Ni nom de famille, ni famille de nom “Lamarche-Vadel” possède une valeur performative. Ce nom crée une communion, une fiction entre l’auteure et son futur mari (Bernard Lamarche). Existe dans ce double nom un double avènement qui échappe aux histoires anciennes. Cette identité fut créée en 1968 de manière novice avant de devenir un objet de réflexion et d’écriture. Elle donna d’abord une publicité tapageuse à une union libre que l’auteure considéra comme un geste autant politique que d’amour.
Le couple s’offrait un commencement perçu comme une transgression où la femme va d’elle à la marche avec en guise d’union le tiret de la plasticité articulatoire. Les deux créateurs créent une opposition à la « signature divine » par reprise et contre la séparation. Une tension est donc créée et le tiret la joint même s’il « tire vers l’union mais crée une désintégration ».
Ce double nom suturé est émis d’un côté au nom d’Artaud pour Lamarche, de Derrida pour sa compagne afin de créer une nouvelle filiation des possibles. Mais il reste de fonction d’usage, n’étant pas officialisé légalement. L’auteure y voit un défi. Jamais concrétisé sinon par les écrits des deux auteurs, ce nom « impossible » fait de leurs propriétaires une sorte d’au-dessus d’incarnation qui circule plus au profit de Bernard-Lamarche Vadel que de son ex-femme.

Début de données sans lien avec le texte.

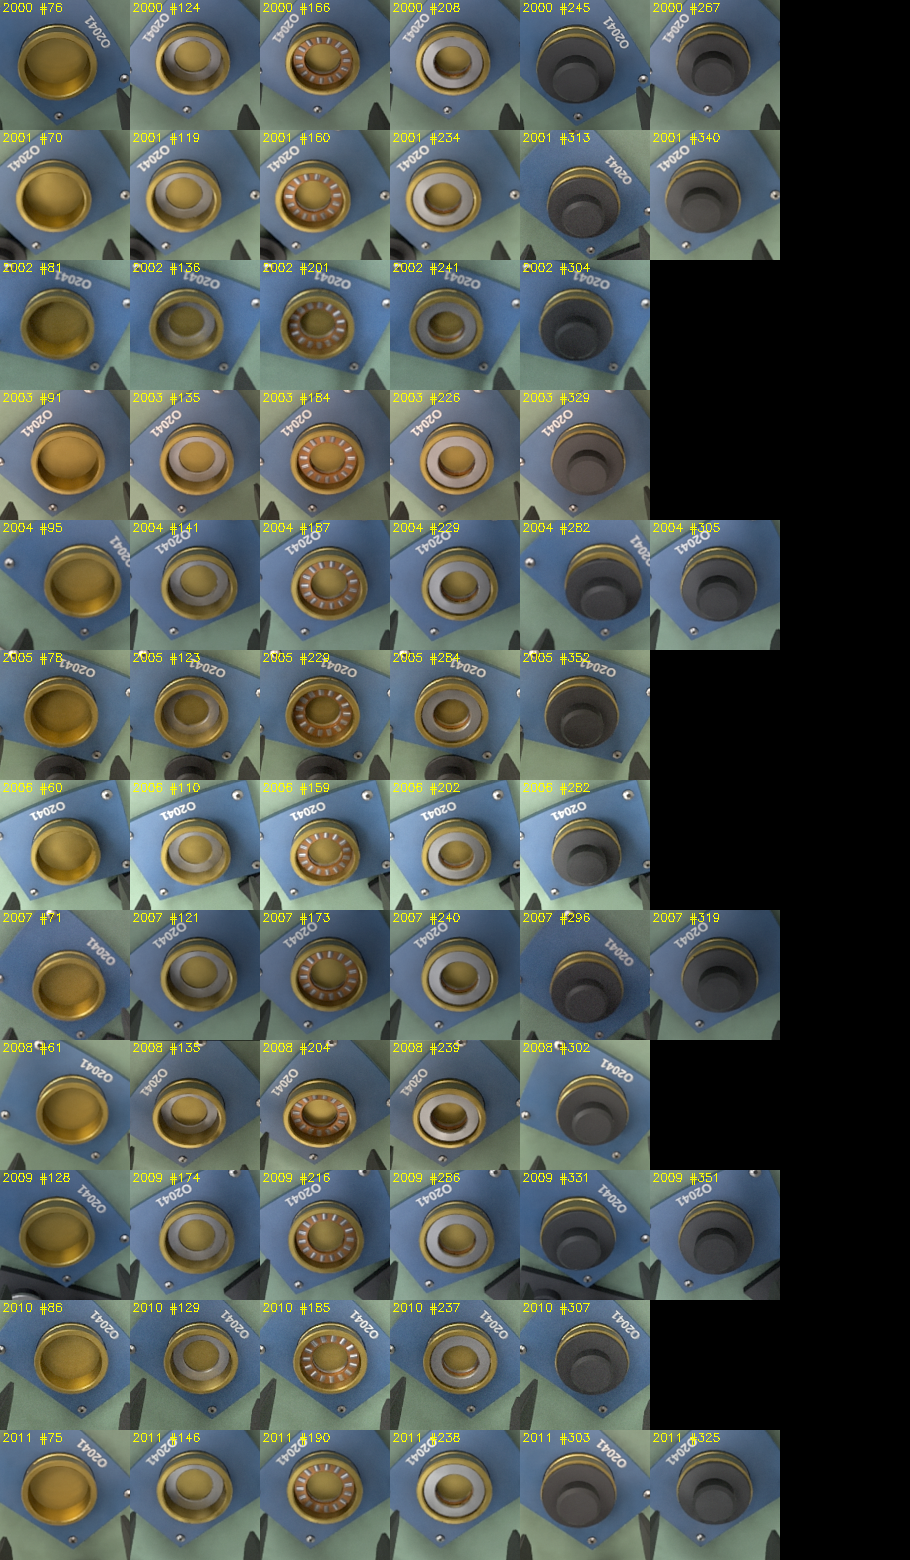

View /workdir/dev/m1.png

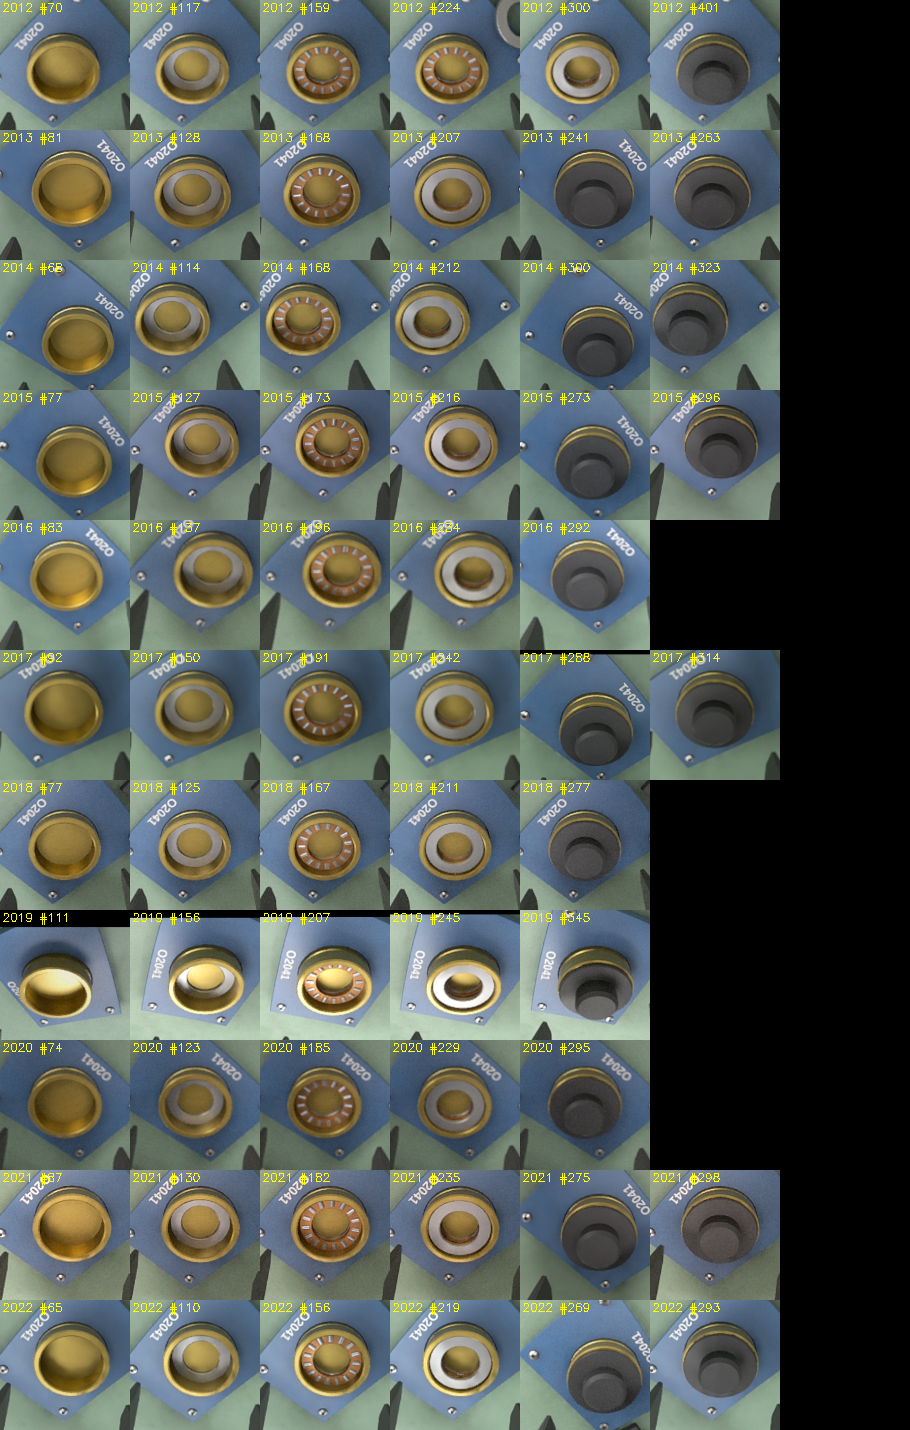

Et c’est bien là un problème pour Gaétane. Son nom est devenu celui de son autre surtout après leur séparation. Si bien que, pour elle, son prénom reste sa seule identité. Comme si un piège s’était refermé. Le réenchantement qui la grisait s’est donc grisé. Avec regret : mais il fait de ce livre bien autre chose que celui d’une perte.
jean-paul gavard-perret
Gaétane Lamarche-Vadel, Le double nom, Verticales, Gallimard, 2018.